Reversing string

I can not figure out why I do get “undefined” output in console log
Down below you can see my code that is trying to reverse a string. But unfortunately, I do not know why I do get “undefined” in the console log instead of every letter. I guess the logic should be correct but I am not 100% confident about it.

  **This is my code so far**

function reverseString(str) {
var string = str;
var newString = "";
for (let i = 0; i < string.length; i++) {
  newString += string[-1 + (-i)];
}
str = newString;
return str;
}

reverseString("hello");
  **Your browser information:**

User Agent is: Mozilla/5.0 (Windows NT 10.0; Win64; x64) AppleWebKit/537.36 (KHTML, like Gecko) Chrome/91.0.4472.114 Safari/537.36

Challenge: Reverse a String

Link to the challenge:

So do this in paper:

If i is 0, what is -1 + -0
If i is 1, what is -1 + -1

And so on

You can loop in any direction you know, you don’t have to start from zero and use ++.

It is most likely the logic :slight_smile:
For example: accessing the last character of a string looks like this

const str = "carrots"
const lastCharOfStr = str[str.length - 1]
console.log(lastCharOfStr)  //--> s

You tried to do it bit differently.

Thank you for you answer. I am used to calling last character of a string with index “-1” from Python and also the later ones “-2” (second to last character and so on), … . This does not work in javascript?

unfortunately JS is not so flexible in that department. index -1 is considered non existant. If you try [1,2,3,4].indexOf(5) it will return -1. Like other people pointed out, you can use a more old fashined approach and count string chars from back to front(starting from last char index and decrement the number as the loop goes)

By your way, the line in for loop should be
newString += string[string.length - 1 - i]
changing the index to the last index and decreasing for each character of the string

Yeah, doesn’t work like Python.

Arrays are basically just JS objects. There are a few special properties unique to arrays but on the whole you can think of

myArray = [10,20,30]

as

myArray = { "0": 10, "1": 20, "2": 30, length: 3 }

Bracket notation is how you access object properties. There isn’t a key “-1”, so myArray[-1] is undefined. It doesn’t do anything clever here, it’s just a basic object lookup.
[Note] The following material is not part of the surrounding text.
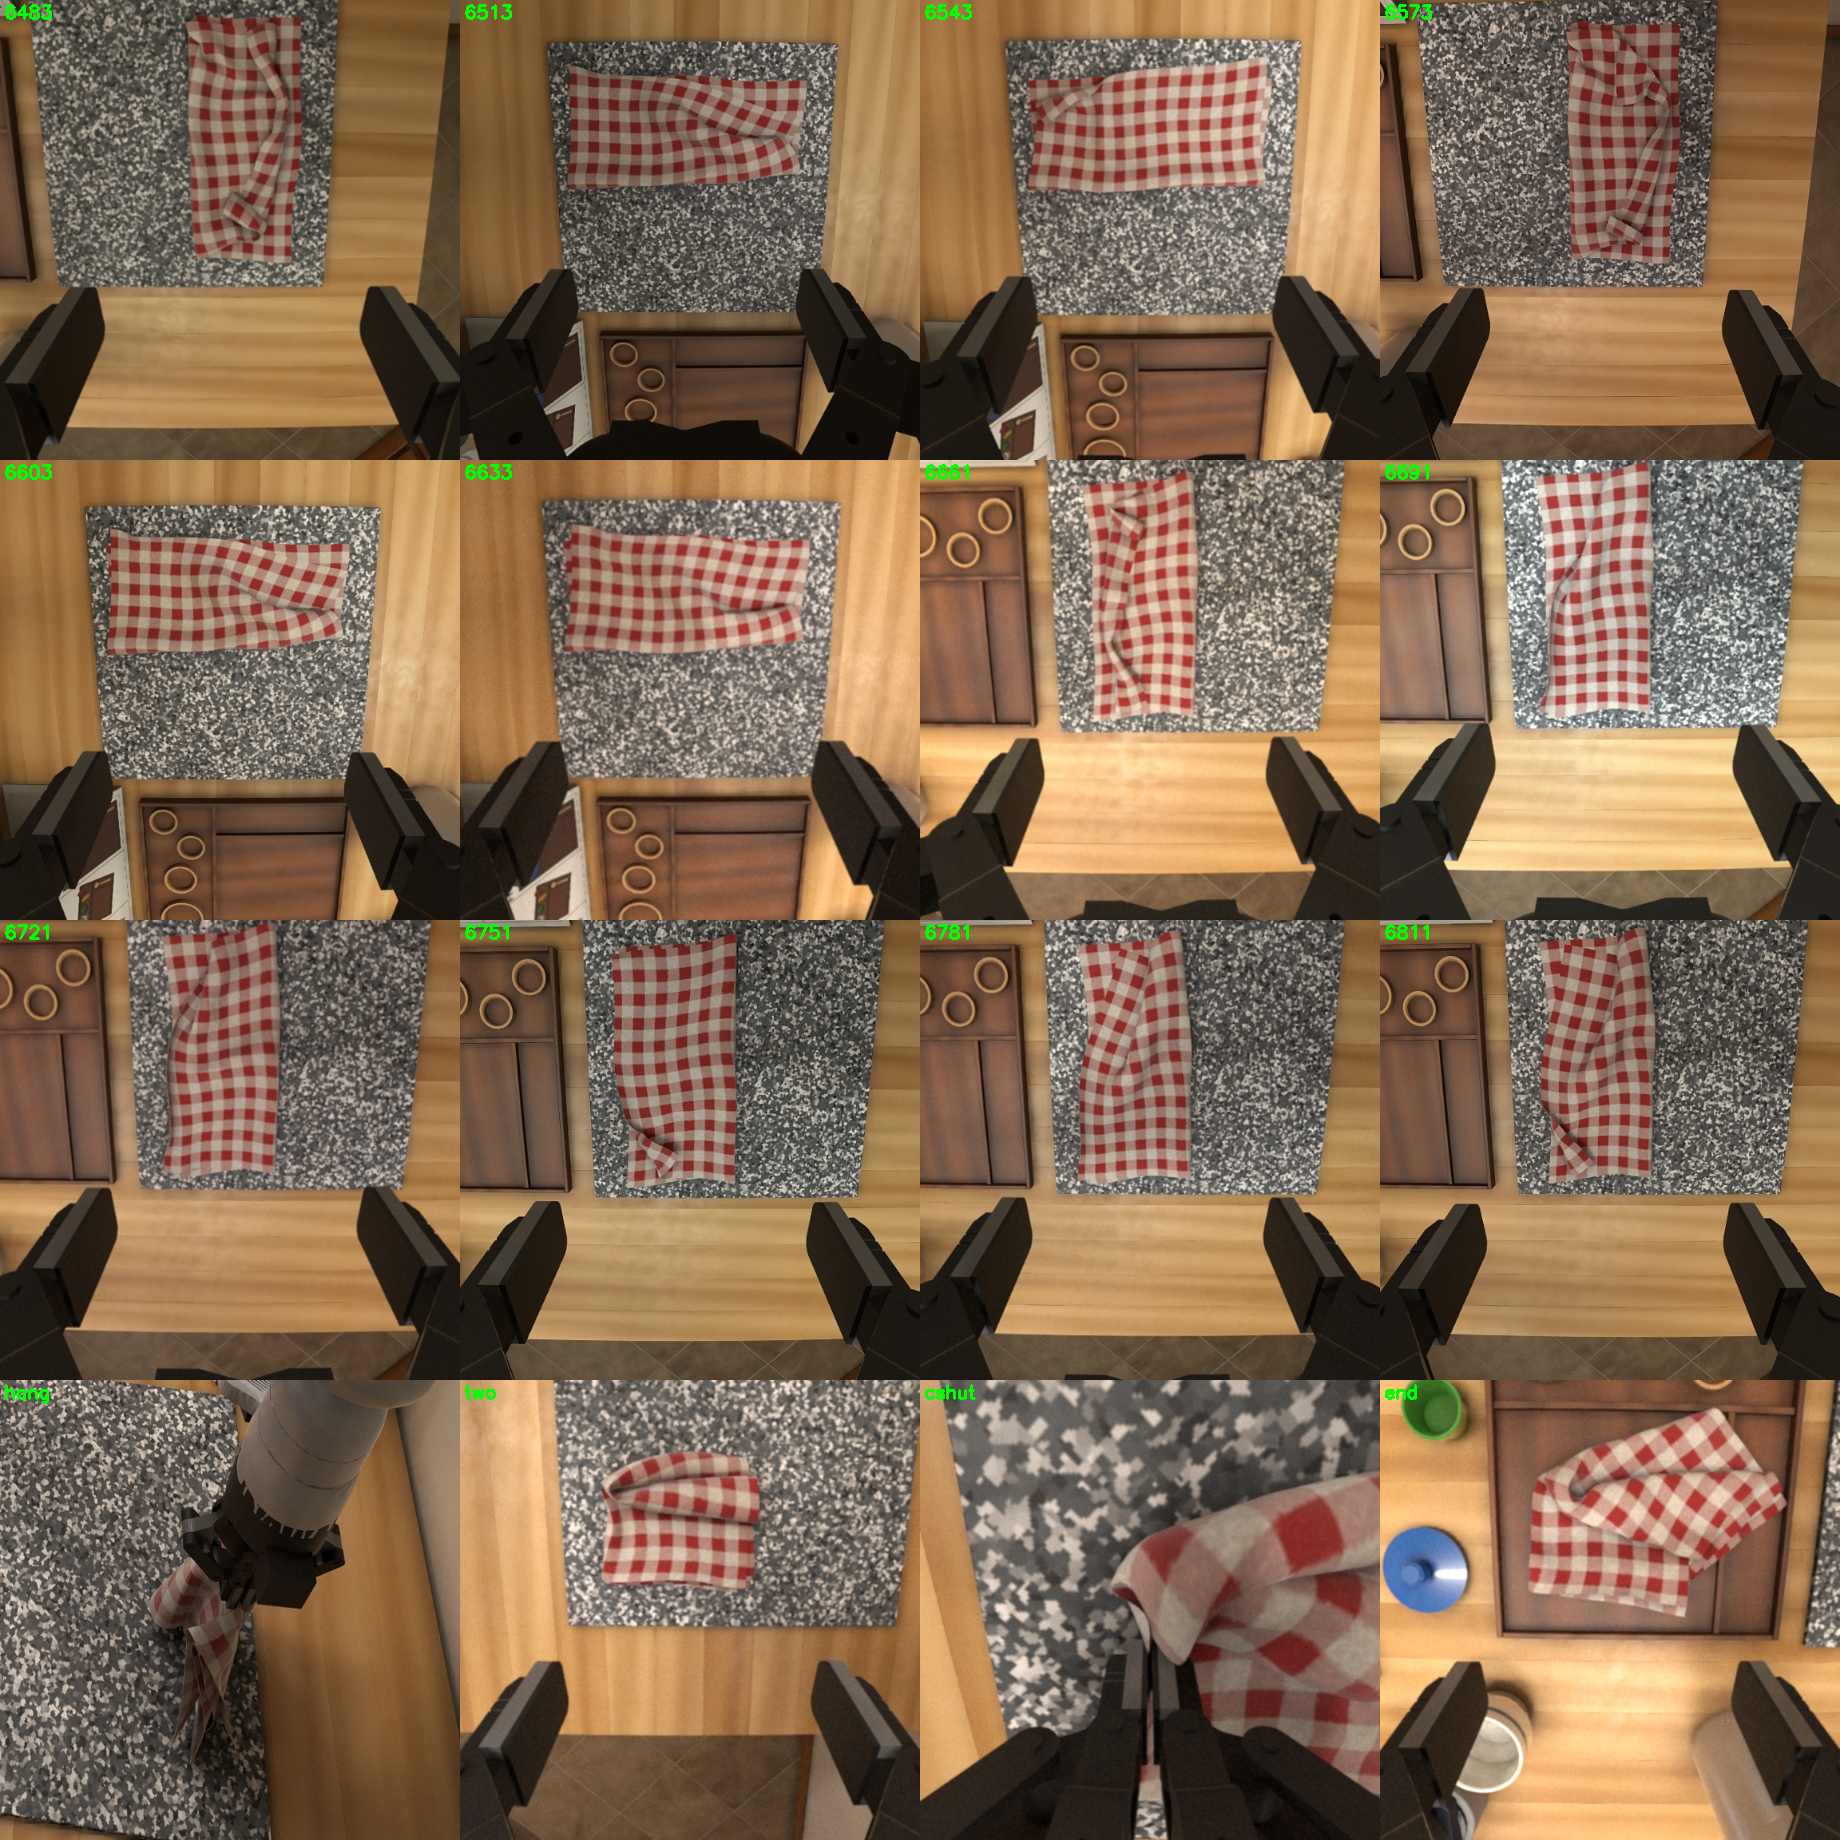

Just as an FYI, at, which is not available yet but is likely to be in the language next year (and afaics has buy-in from every browser so should roll out everywhere very quickly one it’s approved, + is extremely easy to polyfill for browsers that don’t support it) lets you do what you’re looking for – myArray.at(-1) will do exactly what you’re expecting.

This topic was automatically closed 182 days after the last reply. New replies are no longer allowed.